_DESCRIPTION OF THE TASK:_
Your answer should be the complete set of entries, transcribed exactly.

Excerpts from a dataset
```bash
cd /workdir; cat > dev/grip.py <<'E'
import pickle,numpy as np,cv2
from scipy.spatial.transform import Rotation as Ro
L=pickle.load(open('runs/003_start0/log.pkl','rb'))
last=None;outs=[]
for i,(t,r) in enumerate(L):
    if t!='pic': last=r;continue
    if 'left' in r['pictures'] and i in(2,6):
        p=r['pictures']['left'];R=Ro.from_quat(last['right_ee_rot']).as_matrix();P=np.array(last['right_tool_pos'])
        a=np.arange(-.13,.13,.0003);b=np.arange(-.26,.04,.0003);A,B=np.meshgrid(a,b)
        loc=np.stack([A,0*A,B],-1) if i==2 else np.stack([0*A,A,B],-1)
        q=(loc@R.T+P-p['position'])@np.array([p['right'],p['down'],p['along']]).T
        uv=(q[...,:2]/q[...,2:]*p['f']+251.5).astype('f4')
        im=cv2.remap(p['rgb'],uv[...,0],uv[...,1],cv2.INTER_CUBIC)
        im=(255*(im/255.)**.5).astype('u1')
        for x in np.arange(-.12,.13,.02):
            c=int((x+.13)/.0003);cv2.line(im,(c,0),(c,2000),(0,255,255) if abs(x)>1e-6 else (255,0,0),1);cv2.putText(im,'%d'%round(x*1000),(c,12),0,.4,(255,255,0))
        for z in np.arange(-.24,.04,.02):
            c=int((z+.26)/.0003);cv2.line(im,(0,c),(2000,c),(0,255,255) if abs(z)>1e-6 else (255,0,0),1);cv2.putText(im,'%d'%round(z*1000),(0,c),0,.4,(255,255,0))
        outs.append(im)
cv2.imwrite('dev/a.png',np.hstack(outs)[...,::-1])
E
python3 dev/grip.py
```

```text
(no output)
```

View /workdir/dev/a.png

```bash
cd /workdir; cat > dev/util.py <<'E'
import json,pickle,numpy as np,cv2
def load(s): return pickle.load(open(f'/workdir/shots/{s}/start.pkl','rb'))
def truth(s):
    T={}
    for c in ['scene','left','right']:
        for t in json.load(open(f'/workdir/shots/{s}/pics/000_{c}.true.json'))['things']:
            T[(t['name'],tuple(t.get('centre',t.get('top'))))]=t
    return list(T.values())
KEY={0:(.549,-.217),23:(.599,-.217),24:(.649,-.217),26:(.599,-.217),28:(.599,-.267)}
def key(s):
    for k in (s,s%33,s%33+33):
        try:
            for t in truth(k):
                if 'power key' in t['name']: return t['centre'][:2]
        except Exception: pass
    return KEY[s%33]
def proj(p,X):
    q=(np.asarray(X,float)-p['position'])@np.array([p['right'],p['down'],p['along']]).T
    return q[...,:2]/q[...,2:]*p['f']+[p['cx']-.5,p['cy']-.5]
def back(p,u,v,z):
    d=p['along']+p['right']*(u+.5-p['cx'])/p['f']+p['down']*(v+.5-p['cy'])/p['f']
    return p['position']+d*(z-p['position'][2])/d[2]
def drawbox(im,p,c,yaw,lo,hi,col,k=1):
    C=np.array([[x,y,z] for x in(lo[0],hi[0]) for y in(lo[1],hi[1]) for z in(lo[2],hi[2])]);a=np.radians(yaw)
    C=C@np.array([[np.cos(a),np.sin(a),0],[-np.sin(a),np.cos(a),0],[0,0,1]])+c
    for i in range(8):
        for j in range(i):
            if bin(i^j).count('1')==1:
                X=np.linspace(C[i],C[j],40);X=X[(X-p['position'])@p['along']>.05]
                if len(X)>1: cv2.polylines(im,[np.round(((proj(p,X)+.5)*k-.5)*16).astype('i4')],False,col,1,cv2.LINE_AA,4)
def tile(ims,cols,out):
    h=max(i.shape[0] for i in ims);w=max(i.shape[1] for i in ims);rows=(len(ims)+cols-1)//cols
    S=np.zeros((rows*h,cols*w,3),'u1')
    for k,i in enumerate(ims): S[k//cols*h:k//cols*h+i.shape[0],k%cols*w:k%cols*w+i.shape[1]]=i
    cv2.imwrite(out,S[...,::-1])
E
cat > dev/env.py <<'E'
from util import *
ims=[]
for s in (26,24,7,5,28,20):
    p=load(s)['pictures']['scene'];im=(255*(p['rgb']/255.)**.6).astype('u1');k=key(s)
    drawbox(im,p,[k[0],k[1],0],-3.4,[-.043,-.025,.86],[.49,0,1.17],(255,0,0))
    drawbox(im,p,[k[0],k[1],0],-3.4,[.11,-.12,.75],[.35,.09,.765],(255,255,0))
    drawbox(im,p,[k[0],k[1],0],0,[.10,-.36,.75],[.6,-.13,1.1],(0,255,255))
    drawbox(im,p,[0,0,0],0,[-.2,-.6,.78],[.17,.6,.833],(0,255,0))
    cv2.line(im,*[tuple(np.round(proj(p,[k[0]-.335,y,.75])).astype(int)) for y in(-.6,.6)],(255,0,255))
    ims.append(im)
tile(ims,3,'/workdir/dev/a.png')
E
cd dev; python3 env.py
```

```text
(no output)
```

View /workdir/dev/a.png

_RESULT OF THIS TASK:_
```bash
cd /workdir; cat > dev/grip.py <<'E'
import pickle,numpy as np,cv2
from scipy.spatial.transform import Rotation as Ro
L=pickle.load(open('runs/003_start0/log.pkl','rb'))
last=None;outs=[]
for i,(t,r) in enumerate(L):
    if t!='pic': last=r;continue
    if 'left' in r['pictures'] and i in(2,6):
        p=r['pictures']['left'];R=Ro.from_quat(last['right_ee_rot']).as_matrix();P=np.array(last['right_tool_pos'])
        a=np.arange(-.13,.13,.0003);b=np.arange(-.26,.04,.0003);A,B=np.meshgrid(a,b)
        loc=np.stack([A,0*A,B],-1) if i==2 else np.stack([0*A,A,B],-1)
        q=(loc@R.T+P-p['position'])@np.array([p['right'],p['down'],p['along']]).T
        uv=(q[...,:2]/q[...,2:]*p['f']+251.5).astype('f4')
        im=cv2.remap(p['rgb'],uv[...,0],uv[...,1],cv2.INTER_CUBIC)
        im=(255*(im/255.)**.5).astype('u1')
        for x in np.arange(-.12,.13,.02):
            c=int((x+.13)/.0003);cv2.line(im,(c,0),(c,2000),(0,255,255) if abs(x)>1e-6 else (255,0,0),1);cv2.putText(im,'%d'%round(x*1000),(c,12),0,.4,(255,255,0))
        for z in np.arange(-.24,.04,.02):
            c=int((z+.26)/.0003);cv2.line(im,(0,c),(2000,c),(0,255,255) if abs(z)>1e-6 else (255,0,0),1);cv2.putText(im,'%d'%round(z*1000),(0,c),0,.4,(255,255,0))
        outs.append(im)
cv2.imwrite('dev/a.png',np.hstack(outs)[...,::-1])
E
python3 dev/grip.py
```

```text
(no output)
```

View /workdir/dev/a.png

```bash
cd /workdir; cat > dev/util.py <<'E'
import json,pickle,numpy as np,cv2
def load(s): return pickle.load(open(f'/workdir/shots/{s}/start.pkl','rb'))
def truth(s):
    T={}
    for c in ['scene','left','right']:
        for t in json.load(open(f'/workdir/shots/{s}/pics/000_{c}.true.json'))['things']:
            T[(t['name'],tuple(t.get('centre',t.get('top'))))]=t
    return list(T.values())
KEY={0:(.549,-.217),23:(.599,-.217),24:(.649,-.217),26:(.599,-.217),28:(.599,-.267)}
def key(s):
    for k in (s,s%33,s%33+33):
        try:
            for t in truth(k):
                if 'power key' in t['name']: return t['centre'][:2]
        except Exception: pass
    return KEY[s%33]
def proj(p,X):
    q=(np.asarray(X,float)-p['position'])@np.array([p['right'],p['down'],p['along']]).T
    return q[...,:2]/q[...,2:]*p['f']+[p['cx']-.5,p['cy']-.5]
def back(p,u,v,z):
    d=p['along']+p['right']*(u+.5-p['cx'])/p['f']+p['down']*(v+.5-p['cy'])/p['f']
    return p['position']+d*(z-p['position'][2])/d[2]
def drawbox(im,p,c,yaw,lo,hi,col,k=1):
    C=np.array([[x,y,z] for x in(lo[0],hi[0]) for y in(lo[1],hi[1]) for z in(lo[2],hi[2])]);a=np.radians(yaw)
    C=C@np.array([[np.cos(a),np.sin(a),0],[-np.sin(a),np.cos(a),0],[0,0,1]])+c
    for i in range(8):
        for j in range(i):
            if bin(i^j).count('1')==1:
                X=np.linspace(C[i],C[j],40);X=X[(X-p['position'])@p['along']>.05]
                if len(X)>1: cv2.polylines(im,[np.round(((proj(p,X)+.5)*k-.5)*16).astype('i4')],False,col,1,cv2.LINE_AA,4)
def tile(ims,cols,out):
    h=max(i.shape[0] for i in ims);w=max(i.shape[1] for i in ims);rows=(len(ims)+cols-1)//cols
    S=np.zeros((rows*h,cols*w,3),'u1')
    for k,i in enumerate(ims): S[k//cols*h:k//cols*h+i.shape[0],k%cols*w:k%cols*w+i.shape[1]]=i
    cv2.imwrite(out,S[...,::-1])
E
cat > dev/env.py <<'E'
from util import *
ims=[]
for s in (26,24,7,5,28,20):
    p=load(s)['pictures']['scene'];im=(255*(p['rgb']/255.)**.6).astype('u1');k=key(s)
    drawbox(im,p,[k[0],k[1],0],-3.4,[-.043,-.025,.86],[.49,0,1.17],(255,0,0))
    drawbox(im,p,[k[0],k[1],0],-3.4,[.11,-.12,.75],[.35,.09,.765],(255,255,0))
    drawbox(im,p,[k[0],k[1],0],0,[.10,-.36,.75],[.6,-.13,1.1],(0,255,255))
    drawbox(im,p,[0,0,0],0,[-.2,-.6,.78],[.17,.6,.833],(0,255,0))
    cv2.line(im,*[tuple(np.round(proj(p,[k[0]-.335,y,.75])).astype(int)) for y in(-.6,.6)],(255,0,255))
    ims.append(im)
tile(ims,3,'/workdir/dev/a.png')
E
cd dev; python3 env.py
```

```text
(no output)
```

View /workdir/dev/a.png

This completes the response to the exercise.